In particular, for certain materials and specific cutting processes, it is convenient to be able to control the speed, force and trajectory of the knife penetration; to this end, it is necessary to further complicate the hydraulic system by inserting specific hydraulic valves of the proportional type and process specific control algorithms. In addition to the inherent complexity of the system, its performance cannot exceed a certain accuracy due to the inevitable response inertia typical of hydraulic systems and the variability of the behavior of the system depending on the operating conditions, such as temperature.

Disclosure of Invention

The object of the present invention is therefore to overcome the drawbacks of the prior art by means of a device for cutting tubes made of plastic material, which is at the same time efficient, precise, easy to control and has an extremely repeatable operation.

Another object of the present invention is to provide a cutting apparatus that can be immediately deactivated in a power-off or emergency state, in order to avoid damaging the cutting tools and, in general, not the cutting tools already mounted therein.

It is a further object of the present invention to provide a cutting apparatus which includes a limited number of components, and is therefore inexpensive to manufacture and easy to install, inspect and maintain.

These and other objects, which will be more apparent in the following description, are achieved according to the present invention by a device for cutting tubes made of plastic material, comprising the technical features described in one or more of the appended claims.

Drawings

The technical characteristics of the invention are clearly described in the following claims, with reference to the above objects, and the advantages thereof will be more apparent from the following detailed description, taken in conjunction with the accompanying drawings, which illustrate, by way of example, a preferred, non-limiting embodiment of the invention, and in which:

figures 1 to 7 are front views of preferred embodiments of the apparatus for cutting tubes made of plastic material according to the present invention, respectively showing different operating steps;

figures 8 to 10 are schematic perspective views of details of the device shown in the above-mentioned figures in different operating configurations.

Detailed Description

With reference to fig. 1, reference numeral 1 denotes in its entirety an apparatus for cutting tubes made of plastic material.

The cutting device 1 is generally embedded in a cutting machine located downstream of the continuous extrusion station, designed to cut the tube starting from the continuous tube 2 coming from the extrusion station.

From the extrusion station, a tube 2 made of plastic material is coming in a continuous manner, cut into tubes of predetermined dimensions.

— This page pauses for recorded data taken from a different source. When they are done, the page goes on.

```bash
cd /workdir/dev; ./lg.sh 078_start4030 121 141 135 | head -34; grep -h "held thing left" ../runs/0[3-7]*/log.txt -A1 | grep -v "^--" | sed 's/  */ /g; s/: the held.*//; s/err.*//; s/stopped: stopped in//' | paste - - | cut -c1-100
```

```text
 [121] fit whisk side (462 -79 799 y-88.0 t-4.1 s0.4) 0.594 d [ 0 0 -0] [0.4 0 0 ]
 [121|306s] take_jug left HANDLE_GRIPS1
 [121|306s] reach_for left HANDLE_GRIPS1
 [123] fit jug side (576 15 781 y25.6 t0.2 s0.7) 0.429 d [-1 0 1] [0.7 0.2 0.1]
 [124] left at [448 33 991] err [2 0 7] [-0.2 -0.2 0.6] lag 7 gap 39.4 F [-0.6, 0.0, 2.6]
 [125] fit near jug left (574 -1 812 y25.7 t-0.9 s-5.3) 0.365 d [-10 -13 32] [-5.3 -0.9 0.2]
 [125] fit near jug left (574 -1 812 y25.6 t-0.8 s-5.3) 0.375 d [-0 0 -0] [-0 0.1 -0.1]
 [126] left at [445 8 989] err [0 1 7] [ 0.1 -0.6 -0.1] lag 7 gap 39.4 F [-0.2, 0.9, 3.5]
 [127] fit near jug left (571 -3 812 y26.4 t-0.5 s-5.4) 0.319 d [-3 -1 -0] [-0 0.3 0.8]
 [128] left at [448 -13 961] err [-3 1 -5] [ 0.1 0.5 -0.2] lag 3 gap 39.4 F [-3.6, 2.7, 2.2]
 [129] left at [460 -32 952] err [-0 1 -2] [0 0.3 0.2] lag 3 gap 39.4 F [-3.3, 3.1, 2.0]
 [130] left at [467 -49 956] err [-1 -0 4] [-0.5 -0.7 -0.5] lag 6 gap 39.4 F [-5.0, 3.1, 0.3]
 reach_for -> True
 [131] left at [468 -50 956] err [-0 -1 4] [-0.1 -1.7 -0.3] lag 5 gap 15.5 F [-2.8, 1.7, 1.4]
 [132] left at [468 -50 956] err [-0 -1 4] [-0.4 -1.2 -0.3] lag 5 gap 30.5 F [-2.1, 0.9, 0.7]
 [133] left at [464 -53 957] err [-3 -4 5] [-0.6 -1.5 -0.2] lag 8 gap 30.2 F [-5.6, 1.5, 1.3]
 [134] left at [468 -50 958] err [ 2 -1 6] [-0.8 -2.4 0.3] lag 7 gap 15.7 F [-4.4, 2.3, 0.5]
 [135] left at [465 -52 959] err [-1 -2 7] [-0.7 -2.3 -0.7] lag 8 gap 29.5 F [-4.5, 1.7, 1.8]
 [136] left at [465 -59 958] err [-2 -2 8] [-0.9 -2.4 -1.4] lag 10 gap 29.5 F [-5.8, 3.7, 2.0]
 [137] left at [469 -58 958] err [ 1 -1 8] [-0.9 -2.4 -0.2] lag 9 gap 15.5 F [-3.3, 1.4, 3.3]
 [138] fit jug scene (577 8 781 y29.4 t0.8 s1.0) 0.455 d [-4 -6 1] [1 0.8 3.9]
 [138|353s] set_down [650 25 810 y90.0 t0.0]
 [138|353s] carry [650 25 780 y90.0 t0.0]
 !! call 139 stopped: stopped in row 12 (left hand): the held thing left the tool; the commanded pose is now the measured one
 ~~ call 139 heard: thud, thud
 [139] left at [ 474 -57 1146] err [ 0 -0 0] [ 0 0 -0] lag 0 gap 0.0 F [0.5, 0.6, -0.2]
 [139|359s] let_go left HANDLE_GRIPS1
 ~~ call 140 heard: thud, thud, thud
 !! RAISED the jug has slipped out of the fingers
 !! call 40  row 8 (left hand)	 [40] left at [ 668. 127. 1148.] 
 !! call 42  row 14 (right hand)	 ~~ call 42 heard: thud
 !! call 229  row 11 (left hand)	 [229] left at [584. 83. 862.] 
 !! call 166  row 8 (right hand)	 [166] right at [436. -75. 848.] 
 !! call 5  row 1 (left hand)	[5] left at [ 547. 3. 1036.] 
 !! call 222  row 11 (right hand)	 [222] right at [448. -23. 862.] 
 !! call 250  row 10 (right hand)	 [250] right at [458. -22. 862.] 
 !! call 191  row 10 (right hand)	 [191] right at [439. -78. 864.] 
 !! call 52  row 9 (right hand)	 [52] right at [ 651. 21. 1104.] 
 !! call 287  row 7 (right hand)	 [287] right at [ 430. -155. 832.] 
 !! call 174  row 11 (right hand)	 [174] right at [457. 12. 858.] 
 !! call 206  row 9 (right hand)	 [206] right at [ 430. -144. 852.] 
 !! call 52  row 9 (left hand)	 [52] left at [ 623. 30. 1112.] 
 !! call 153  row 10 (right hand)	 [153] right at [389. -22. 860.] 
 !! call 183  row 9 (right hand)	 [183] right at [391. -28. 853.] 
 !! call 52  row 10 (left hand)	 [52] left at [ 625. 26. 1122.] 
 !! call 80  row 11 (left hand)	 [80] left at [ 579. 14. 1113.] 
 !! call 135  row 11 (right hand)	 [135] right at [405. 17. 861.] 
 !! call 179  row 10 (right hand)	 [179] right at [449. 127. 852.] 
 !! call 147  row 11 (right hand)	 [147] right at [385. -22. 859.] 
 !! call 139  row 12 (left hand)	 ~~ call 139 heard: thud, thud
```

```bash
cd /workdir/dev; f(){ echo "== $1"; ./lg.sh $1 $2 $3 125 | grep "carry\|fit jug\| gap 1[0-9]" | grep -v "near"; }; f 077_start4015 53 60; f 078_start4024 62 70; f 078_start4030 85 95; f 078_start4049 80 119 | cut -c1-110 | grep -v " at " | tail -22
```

The cutting device 1 is supported by the rotatable structure 3 of the cutting machine.

The rotary structure 3 is designed to rotate, in a known manner, about a respective central rotation axis a1, which central rotation axis a1 substantially coincides with the central axis of the tube coming from the above-mentioned extrusion station, not shown, and perpendicular to the plane of fig. 1.

Advantageously, according to a known method not further described herein, during the cutting step, the cutting apparatus 1 can be moved along the above-mentioned axis a1 in a synchronized manner with the above-mentioned pipe 2 moving forward, then rapidly withdrawn to perform a new cutting step.

The cutting device 1 comprises a first rocker arm 4, the first rocker arm 4 supporting a knife 5 for cutting the tube 2 made of plastic.

The rotation of the rotatable structure 3 is intended to determine the engagement of the cutting tool 5 with the pipe 2 to be cut along the entire circumference of the pipe 2.

According to a preferred embodiment of the cutting device 1 shown in the figures, the cutting tool 5 is an idle circular blade.

Instead of an idle circular blade, for example, according to a variant embodiment not shown, a fixed blade or a rotary toothed blade may be used for different types of plastic material.

The cutting apparatus 1 comprises a second arm 6 for controlling the above-mentioned first rocker arm 4 and a corresponding first electric actuator 7.

The first rocker arm 4 supports the above-mentioned cutter tool 5 at the opposite first end 4a and it pivots on the second arm at the second end 4 b.

The first rocker arm 4 pivots on the aforementioned rotatable structure 3 at the relative intermediate portion 4c so as to oscillate about a respective axis a2, axis a2 being parallel to the aforementioned axis of rotation a1 of the rotatable structure 3.

The second control arm 6 extends longitudinally along a respective axis a3 and has two respective longitudinally opposite ends 6a, 6b, one being an upper end and the other being a lower end.

As described above, the second control arm 6 is pivoted on the first swing arm 4 at the top end 6a thereof.

The second control arm 6 is pivoted at its lower end 6b on the above-mentioned rotatable structure 3 by means of a pin P, so as to oscillate about a respective axis a 4.

The second control arm 6 comprises a first electric actuator 7 of the linear type described above and a main body 8 for supporting the first electric actuator 7.

The first linear electric actuator 7 advantageously has a cylinder 9 for housing the electromechanical device and a rod 10 emerging from the cylinder 9 and designed to move longitudinally along the above-mentioned axis a 3.

The lever 10 defines, with an opposite upper end portion, the above-mentioned upper end 6a of the second control arm 6 pivoted on the first rocker arm 4.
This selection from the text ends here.